Los baños de los aviones deberían tener en la puerta un letrero grande y visible para evitar confusiones de suicidas despistadas.
II
¿Recuerdas esa canción que dice: voy a hacerte una casa en el aire, solamente pa’ que vivas tú?
He decidido que quiero construir mi casa en el aire. Bueno, no estará propiamente en el aire, pero sí la quiero hacer sobre pilares, entre los árboles, sin compartir con vecinos las paredes, ni el techo, ni el piso. Imagino asomarme a la ventana y ver las ramas, la montaña, exceso de verde, sonido de aves y chicharras. Tres metros sobre el piso no es tanto, pero creo que harán una gran diferencia. También decidí que al lado de las escaleras para subir a la casa voy a construir un rodadero. Como te puedes dar cuenta, las decisiones de la casa las está tomando la niña que llevo adentro, la mujer adulta solo debe trabajar frente a un computador de 8 a 10 horas diarias, no comprar nada que no sea necesario y esforzarse para que el dinero alcance.
III
Como ese cielo
que no es azul ni gris.
Vacío,
soledad
y silencio.
Así quiero poblar mi mente.
IV
Estoy leyendo El matrimonio de los peces rojos de Guadalupe Nettel y hay una frase que me hace pensar en mi vida por estos días:
Mi vida no sólo había dejado de pertenecerme, sino que se había vuelto materia de discusión de terceros.
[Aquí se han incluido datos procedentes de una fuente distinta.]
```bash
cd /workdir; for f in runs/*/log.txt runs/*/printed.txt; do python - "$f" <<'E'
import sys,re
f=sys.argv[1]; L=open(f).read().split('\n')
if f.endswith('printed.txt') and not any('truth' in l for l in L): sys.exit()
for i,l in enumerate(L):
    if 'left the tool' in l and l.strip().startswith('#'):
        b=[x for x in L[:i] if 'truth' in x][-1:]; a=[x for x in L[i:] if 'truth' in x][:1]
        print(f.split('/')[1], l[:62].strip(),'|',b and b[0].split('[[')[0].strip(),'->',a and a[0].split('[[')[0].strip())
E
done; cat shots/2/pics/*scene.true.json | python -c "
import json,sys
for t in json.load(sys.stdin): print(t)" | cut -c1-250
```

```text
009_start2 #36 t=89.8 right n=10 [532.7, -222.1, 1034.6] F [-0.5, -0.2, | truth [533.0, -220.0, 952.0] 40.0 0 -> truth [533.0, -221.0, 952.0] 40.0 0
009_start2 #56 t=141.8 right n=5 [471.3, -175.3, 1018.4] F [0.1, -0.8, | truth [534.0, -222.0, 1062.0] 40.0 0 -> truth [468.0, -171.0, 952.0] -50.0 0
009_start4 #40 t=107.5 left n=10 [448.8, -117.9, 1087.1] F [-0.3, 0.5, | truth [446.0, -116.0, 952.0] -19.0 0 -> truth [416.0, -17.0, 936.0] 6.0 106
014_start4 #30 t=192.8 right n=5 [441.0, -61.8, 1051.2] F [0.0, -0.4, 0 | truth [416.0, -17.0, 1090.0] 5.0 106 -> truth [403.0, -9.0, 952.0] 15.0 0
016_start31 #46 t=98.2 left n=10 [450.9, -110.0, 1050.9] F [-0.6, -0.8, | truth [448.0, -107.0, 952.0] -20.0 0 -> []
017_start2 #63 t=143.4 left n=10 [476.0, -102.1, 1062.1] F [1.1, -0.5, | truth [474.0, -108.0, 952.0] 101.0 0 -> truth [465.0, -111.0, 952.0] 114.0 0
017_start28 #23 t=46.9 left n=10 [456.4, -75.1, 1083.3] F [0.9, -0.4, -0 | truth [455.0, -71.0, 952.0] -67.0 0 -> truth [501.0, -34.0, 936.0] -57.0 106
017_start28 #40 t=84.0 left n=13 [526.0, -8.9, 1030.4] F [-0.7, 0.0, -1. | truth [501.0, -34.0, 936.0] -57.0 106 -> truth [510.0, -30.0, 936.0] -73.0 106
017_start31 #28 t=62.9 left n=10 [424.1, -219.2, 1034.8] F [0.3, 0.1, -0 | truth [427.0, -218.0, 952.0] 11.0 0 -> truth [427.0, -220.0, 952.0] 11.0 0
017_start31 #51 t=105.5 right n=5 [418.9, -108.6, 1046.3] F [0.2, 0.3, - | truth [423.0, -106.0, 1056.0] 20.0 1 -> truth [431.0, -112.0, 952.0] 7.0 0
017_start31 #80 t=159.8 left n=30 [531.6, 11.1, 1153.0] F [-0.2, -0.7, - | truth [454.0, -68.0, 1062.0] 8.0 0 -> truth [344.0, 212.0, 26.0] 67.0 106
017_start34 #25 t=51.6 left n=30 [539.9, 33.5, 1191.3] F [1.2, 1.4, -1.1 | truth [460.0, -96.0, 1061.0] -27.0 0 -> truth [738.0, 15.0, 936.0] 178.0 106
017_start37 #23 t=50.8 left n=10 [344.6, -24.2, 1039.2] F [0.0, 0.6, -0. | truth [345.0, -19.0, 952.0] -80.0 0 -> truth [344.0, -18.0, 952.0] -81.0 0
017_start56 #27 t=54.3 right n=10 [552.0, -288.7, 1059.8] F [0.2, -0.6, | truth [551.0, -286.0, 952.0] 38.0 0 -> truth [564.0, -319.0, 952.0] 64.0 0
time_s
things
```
A veces siento que los libros me hablan. ¿No sientes lo mismo?
V
He pensado mucho en ti y en las chicas. Por estos días han pasado tantas cosas en las vidas de todas, tu continua búsqueda de ti misma en una ciudad desconocida, la tusa de Julia a 5439 km de distancia, la ansiedad de Cris por no saber si le dan o no la visa de trabajo para quedarse en Colombia, la preocupación de Caro por su madre enferma y mi incertidumbre en el futuro por el peso de una relación que no soy capaz de sostener y veo que se va a romper.
Creo que algunas veces la mente corre sin permiso una carrera de 3.000 metros con obstáculos, en una competencia desmedida para ganar la medalla de oro, como si la vida misma dependiera de subirse al pódium y recibir un trofeo. Mente despistada que vive en las nubes porque no hay competidores, no hay pódium, no hay trofeos, no hay carrera.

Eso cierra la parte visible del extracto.